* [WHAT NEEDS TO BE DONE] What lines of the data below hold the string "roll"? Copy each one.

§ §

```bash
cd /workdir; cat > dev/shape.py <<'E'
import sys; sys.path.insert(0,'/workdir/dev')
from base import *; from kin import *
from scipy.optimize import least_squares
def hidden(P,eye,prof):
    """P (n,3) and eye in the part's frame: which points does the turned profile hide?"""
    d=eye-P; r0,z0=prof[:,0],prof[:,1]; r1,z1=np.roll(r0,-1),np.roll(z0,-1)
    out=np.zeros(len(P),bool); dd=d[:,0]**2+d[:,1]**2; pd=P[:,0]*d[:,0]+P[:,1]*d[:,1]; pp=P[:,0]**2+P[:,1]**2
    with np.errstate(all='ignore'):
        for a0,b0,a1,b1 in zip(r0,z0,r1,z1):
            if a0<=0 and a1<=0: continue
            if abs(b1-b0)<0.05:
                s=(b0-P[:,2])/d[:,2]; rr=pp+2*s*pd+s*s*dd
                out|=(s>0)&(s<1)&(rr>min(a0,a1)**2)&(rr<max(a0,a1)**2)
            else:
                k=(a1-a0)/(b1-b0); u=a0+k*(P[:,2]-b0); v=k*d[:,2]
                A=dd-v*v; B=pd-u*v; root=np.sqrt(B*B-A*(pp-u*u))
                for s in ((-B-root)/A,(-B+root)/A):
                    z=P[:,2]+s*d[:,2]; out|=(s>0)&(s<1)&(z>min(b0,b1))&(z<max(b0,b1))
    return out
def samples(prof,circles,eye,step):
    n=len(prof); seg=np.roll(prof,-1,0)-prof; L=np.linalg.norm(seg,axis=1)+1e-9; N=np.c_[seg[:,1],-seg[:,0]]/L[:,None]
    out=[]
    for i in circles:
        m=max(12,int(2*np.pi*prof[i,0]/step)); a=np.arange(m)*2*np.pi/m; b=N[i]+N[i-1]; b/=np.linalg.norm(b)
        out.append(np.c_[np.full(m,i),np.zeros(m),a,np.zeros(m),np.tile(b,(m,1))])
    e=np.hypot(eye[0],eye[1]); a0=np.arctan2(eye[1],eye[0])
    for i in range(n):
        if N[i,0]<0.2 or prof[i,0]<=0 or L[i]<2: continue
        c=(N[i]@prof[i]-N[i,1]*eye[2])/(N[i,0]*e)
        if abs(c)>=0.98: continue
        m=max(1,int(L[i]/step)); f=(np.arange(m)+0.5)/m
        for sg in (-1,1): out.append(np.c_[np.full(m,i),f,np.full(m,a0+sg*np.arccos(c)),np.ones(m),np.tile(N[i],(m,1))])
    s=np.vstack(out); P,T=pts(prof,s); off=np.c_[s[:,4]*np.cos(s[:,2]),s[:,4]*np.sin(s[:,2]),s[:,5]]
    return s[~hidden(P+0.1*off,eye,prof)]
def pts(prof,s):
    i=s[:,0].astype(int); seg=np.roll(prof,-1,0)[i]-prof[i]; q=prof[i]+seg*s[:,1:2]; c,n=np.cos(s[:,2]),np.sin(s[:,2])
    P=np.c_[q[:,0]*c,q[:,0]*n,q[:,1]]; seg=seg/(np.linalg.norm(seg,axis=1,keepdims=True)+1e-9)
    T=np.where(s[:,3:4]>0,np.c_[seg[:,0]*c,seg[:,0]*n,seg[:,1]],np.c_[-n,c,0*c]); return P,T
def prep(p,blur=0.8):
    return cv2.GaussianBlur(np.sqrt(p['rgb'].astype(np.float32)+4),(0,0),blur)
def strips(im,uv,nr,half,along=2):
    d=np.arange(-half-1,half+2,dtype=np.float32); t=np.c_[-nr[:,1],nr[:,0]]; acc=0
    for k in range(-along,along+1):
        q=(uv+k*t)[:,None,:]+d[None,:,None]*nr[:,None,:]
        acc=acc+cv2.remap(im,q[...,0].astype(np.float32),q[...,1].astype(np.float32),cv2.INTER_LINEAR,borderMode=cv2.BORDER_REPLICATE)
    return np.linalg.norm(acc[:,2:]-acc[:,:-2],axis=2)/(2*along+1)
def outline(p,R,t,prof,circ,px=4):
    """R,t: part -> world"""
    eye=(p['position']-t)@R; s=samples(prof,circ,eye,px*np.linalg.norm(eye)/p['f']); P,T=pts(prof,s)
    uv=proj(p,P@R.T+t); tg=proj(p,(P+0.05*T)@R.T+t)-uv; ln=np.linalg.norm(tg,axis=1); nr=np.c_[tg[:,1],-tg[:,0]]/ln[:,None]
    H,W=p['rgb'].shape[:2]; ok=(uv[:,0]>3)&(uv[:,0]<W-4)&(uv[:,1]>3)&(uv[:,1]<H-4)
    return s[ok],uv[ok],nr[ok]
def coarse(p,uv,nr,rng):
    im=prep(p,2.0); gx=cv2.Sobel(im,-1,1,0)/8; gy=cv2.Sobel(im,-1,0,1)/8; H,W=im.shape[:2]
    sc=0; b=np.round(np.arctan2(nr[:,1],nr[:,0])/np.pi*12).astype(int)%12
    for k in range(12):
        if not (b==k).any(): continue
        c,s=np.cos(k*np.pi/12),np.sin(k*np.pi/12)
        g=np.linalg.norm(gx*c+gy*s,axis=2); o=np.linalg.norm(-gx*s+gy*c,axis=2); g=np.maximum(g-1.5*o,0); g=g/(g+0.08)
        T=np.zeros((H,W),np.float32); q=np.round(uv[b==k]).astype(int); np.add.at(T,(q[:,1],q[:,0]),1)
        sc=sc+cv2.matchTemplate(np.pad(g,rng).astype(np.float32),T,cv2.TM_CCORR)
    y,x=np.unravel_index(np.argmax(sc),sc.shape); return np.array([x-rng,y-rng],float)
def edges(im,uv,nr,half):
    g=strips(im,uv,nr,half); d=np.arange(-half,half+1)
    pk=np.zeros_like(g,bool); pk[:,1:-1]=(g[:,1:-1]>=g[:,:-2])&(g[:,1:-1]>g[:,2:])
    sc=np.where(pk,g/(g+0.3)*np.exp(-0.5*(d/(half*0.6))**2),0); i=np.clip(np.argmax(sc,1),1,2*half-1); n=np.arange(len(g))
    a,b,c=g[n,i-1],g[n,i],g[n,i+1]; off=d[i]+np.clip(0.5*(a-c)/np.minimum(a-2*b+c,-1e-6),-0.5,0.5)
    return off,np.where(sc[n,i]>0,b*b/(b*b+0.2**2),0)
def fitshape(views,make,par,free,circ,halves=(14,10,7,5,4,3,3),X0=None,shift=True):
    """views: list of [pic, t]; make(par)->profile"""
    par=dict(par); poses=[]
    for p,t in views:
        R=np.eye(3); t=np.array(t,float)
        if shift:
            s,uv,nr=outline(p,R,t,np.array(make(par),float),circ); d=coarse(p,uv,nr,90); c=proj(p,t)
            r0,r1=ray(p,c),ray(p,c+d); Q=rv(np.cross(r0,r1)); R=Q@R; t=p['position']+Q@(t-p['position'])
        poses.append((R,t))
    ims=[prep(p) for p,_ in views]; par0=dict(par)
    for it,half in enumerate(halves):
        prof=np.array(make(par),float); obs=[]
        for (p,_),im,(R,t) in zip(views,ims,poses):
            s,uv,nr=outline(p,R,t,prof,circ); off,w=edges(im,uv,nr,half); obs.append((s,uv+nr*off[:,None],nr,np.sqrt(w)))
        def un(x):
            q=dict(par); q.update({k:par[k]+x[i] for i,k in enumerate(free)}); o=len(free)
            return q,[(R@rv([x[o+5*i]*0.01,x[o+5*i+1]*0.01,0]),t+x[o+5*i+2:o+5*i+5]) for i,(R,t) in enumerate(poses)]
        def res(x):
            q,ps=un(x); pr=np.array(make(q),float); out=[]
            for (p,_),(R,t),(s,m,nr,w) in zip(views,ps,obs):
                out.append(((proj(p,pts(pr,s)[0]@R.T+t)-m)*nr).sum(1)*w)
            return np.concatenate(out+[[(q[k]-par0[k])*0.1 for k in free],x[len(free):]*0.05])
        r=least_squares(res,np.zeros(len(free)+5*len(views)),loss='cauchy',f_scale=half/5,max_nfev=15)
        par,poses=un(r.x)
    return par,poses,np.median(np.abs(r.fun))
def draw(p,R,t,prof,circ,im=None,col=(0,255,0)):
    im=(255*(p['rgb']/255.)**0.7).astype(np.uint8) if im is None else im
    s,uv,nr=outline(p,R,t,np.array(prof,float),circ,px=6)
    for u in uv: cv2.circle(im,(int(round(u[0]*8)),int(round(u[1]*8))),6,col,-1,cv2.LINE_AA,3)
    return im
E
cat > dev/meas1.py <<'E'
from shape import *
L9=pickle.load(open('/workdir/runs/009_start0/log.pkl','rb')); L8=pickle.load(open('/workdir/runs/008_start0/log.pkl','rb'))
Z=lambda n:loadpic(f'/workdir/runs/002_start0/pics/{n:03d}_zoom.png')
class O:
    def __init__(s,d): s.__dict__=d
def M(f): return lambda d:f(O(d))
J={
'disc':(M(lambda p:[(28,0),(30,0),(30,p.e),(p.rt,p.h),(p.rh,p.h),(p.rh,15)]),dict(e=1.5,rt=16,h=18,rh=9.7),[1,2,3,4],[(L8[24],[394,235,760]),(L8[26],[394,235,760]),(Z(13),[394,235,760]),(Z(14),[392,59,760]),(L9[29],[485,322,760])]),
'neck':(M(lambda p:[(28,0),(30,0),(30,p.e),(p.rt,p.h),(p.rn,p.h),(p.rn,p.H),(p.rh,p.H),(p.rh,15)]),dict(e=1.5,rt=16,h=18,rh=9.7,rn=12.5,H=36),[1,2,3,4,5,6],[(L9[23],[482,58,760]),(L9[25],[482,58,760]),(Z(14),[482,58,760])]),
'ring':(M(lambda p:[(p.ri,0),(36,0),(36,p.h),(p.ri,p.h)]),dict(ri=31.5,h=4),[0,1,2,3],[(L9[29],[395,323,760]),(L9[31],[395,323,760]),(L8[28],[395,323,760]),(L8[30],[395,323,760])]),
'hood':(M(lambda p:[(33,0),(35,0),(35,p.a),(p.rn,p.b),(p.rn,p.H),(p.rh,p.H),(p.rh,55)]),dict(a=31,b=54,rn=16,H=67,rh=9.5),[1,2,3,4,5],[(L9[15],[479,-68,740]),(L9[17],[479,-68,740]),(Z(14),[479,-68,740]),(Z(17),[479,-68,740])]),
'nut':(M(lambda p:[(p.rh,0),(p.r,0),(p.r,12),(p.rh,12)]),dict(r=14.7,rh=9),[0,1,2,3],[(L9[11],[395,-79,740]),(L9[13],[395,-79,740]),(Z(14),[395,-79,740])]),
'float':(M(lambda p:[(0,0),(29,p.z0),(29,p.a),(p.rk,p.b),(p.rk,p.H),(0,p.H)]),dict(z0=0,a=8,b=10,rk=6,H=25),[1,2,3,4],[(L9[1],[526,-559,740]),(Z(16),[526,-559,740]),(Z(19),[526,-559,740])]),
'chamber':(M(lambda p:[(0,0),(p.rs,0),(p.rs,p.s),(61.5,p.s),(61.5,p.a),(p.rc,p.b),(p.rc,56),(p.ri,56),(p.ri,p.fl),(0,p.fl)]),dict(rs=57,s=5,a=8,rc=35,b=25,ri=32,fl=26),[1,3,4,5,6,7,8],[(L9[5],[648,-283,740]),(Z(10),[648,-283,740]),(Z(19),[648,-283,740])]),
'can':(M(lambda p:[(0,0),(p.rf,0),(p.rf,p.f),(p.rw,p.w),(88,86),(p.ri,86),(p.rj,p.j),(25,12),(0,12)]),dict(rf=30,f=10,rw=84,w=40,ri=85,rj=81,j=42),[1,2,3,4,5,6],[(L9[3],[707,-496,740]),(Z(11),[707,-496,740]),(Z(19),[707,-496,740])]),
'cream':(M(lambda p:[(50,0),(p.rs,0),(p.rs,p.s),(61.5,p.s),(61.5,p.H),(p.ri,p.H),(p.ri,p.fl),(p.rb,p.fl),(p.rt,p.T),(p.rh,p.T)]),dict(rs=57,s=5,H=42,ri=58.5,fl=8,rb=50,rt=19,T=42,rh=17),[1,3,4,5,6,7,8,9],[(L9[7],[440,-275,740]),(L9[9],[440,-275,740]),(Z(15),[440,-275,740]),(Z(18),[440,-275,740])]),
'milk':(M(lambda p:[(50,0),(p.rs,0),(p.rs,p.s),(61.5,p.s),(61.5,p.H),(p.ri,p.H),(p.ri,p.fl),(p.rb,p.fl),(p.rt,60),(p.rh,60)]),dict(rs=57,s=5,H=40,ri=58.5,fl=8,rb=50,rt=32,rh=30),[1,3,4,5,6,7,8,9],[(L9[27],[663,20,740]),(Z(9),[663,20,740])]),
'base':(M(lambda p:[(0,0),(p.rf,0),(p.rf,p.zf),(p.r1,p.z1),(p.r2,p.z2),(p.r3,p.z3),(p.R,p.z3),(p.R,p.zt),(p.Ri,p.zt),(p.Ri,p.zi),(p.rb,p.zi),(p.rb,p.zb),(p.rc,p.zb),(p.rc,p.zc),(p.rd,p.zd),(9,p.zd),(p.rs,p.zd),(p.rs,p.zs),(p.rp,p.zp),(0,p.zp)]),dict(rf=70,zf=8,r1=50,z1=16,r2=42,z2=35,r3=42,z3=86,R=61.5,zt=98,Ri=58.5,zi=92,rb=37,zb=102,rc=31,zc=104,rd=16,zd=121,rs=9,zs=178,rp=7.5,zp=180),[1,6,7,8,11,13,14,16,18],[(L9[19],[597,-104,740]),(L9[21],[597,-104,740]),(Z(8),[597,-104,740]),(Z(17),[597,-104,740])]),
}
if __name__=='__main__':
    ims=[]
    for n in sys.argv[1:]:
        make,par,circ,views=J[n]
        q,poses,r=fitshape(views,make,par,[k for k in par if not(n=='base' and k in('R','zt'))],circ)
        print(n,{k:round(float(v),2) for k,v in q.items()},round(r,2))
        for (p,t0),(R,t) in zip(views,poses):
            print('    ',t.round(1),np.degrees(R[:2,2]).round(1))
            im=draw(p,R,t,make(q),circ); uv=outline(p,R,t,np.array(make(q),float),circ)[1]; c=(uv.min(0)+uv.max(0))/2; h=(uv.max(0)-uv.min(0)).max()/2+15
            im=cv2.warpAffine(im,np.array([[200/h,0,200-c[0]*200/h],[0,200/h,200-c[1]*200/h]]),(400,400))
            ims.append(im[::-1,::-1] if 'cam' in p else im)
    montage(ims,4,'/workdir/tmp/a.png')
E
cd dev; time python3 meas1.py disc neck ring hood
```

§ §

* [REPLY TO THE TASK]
    d=eye-P; r0,z0=prof[:,0],prof[:,1]; r1,z1=np.roll(r0,-1),np.roll(z0,-1)
    n=len(prof); seg=np.roll(prof,-1,0)-prof; L=np.linalg.norm(seg,axis=1)+1e-9; N=np.c_[seg[:,1],-seg[:,0]]/L[:,None]
    i=s[:,0].astype(int); seg=np.roll(prof,-1,0)[i]-prof[i]; q=prof[i]+seg*s[:,1:2]; c,n=np.cos(s[:,2]),np.sin(s[:,2])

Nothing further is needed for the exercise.